Adjacent to the kiln site East of the kiln site, remnants of a former sawmill lay scattered about including trolleys, rails and concrete plinths. The site is presently used as an open sawmilling area and is not included in the heritage listing.

== Heritage listing ==
Cooroy Lower Mill Site Kiln was listed on the Queensland Heritage Register on 11 December 2008 having satisfied the following criteria.

The place is important in demonstrating the evolution or pattern of Queensland's history.

The Cooroy Lower Mill Site Kiln (1956) is important in demonstrating the development of the State's timber industry insofar that it is a rare example of a timber drying kiln established on the North Coast (now Sunshine Coast) when the region was recognized to be one of the State's most important timber producers.

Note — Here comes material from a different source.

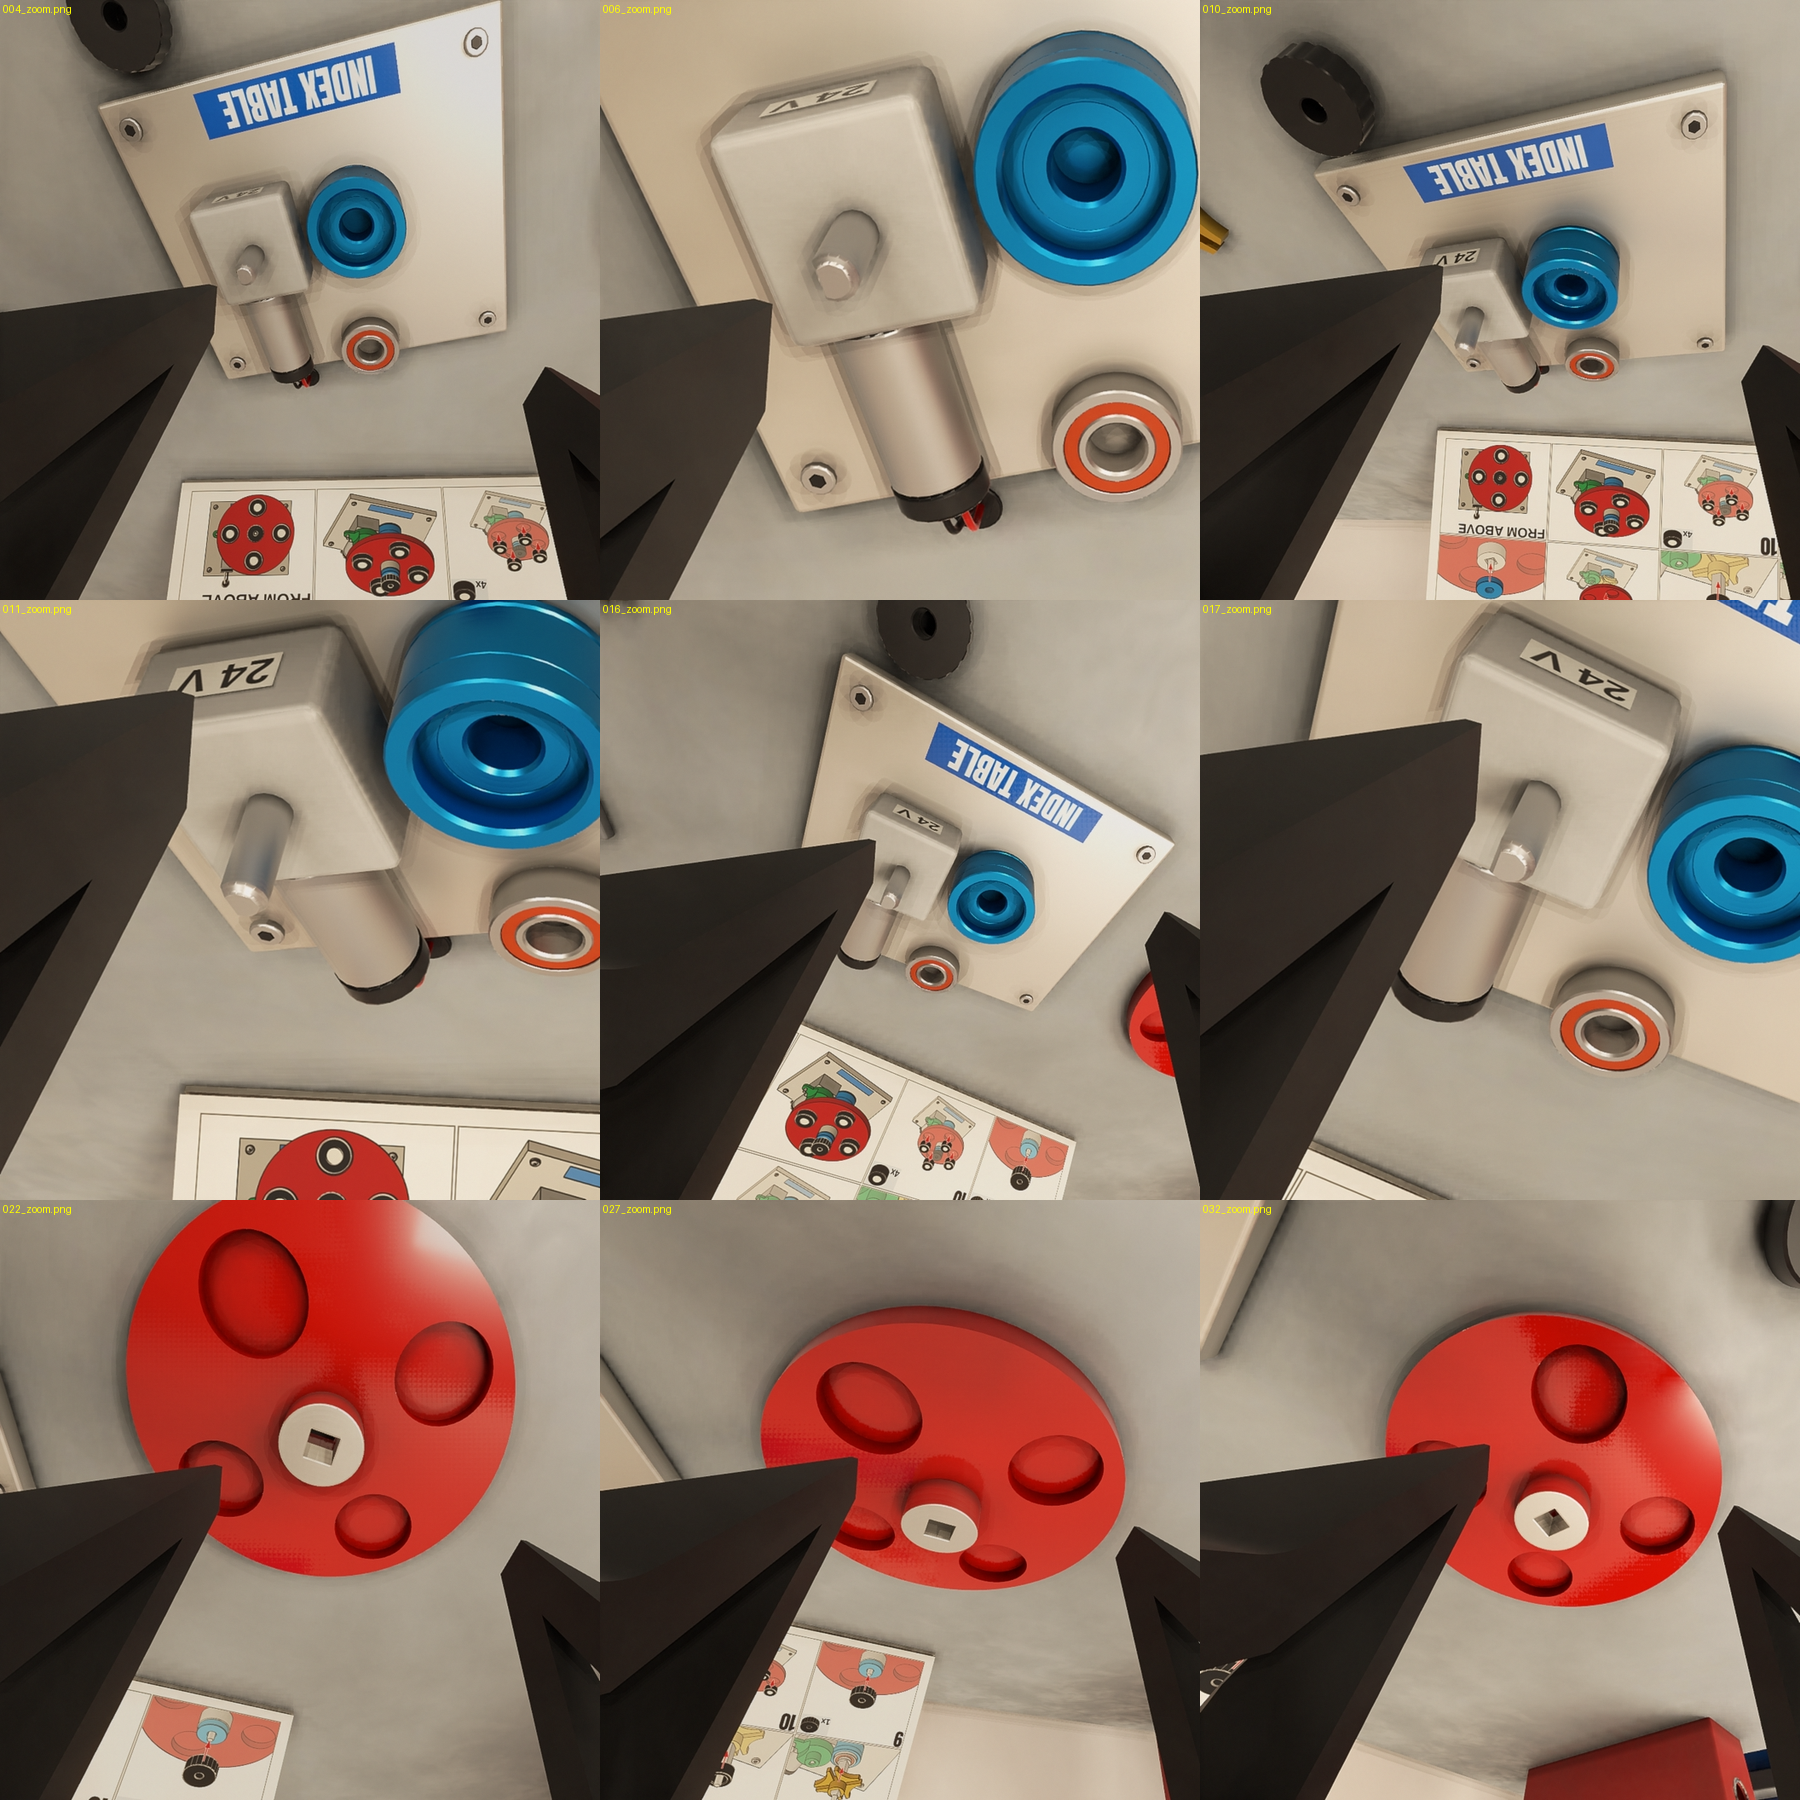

As the first drying kiln to be built in the region, it demonstrates the trend from the mid-20th Century towards improving efficiency using more scientific methods. As the product of a joint venture between major sawmilling companies, it also demonstrates the trend, at the time, towards centralizing operations to finance shared capital equipment. The drying kiln enabled timber to be seasoned more rapidly and it enabled timber to be sold to markets that demanded lower moisture content than could be achieved by air seasoning.

The place demonstrates rare, uncommon or endangered aspects of Queensland's cultural heritage.

The kiln is the only known example of a timber drying kiln in the Sunshine Coast region and it remains in a highly intact condition. A large number of sawmills and associated facilities were once located in this noted timber producing region. However, owing to economic and environmental factors, intact facilities have become increasingly uncommon since the middle of the 20th century.

The place is important in demonstrating the principal characteristics of a particular class of cultural places.

The kiln is a highly intact example of a steam heated, cross shaft internal fan design. This design was once common in the industry. All of the operating elements of the facility remain intact including the fuel system, boiler, steam engine and electric generator, most of the heating tubes, fans, kiln chambers and reconditioning chamber.

The place is important because of its aesthetic significance.

Dominated by the tall rusting stack of the boiler, the surviving elements of the drying kiln complex are a monumental presence in the landscape. The place has an arresting impact as an industrial ruin – the concrete hulk of the kiln chambers, the rusted galvanised iron and weathered timber, the slowly decaying remnants of machinery, equipment, fixtures and fittings – all combine to evoke a tough industrial aesthetic.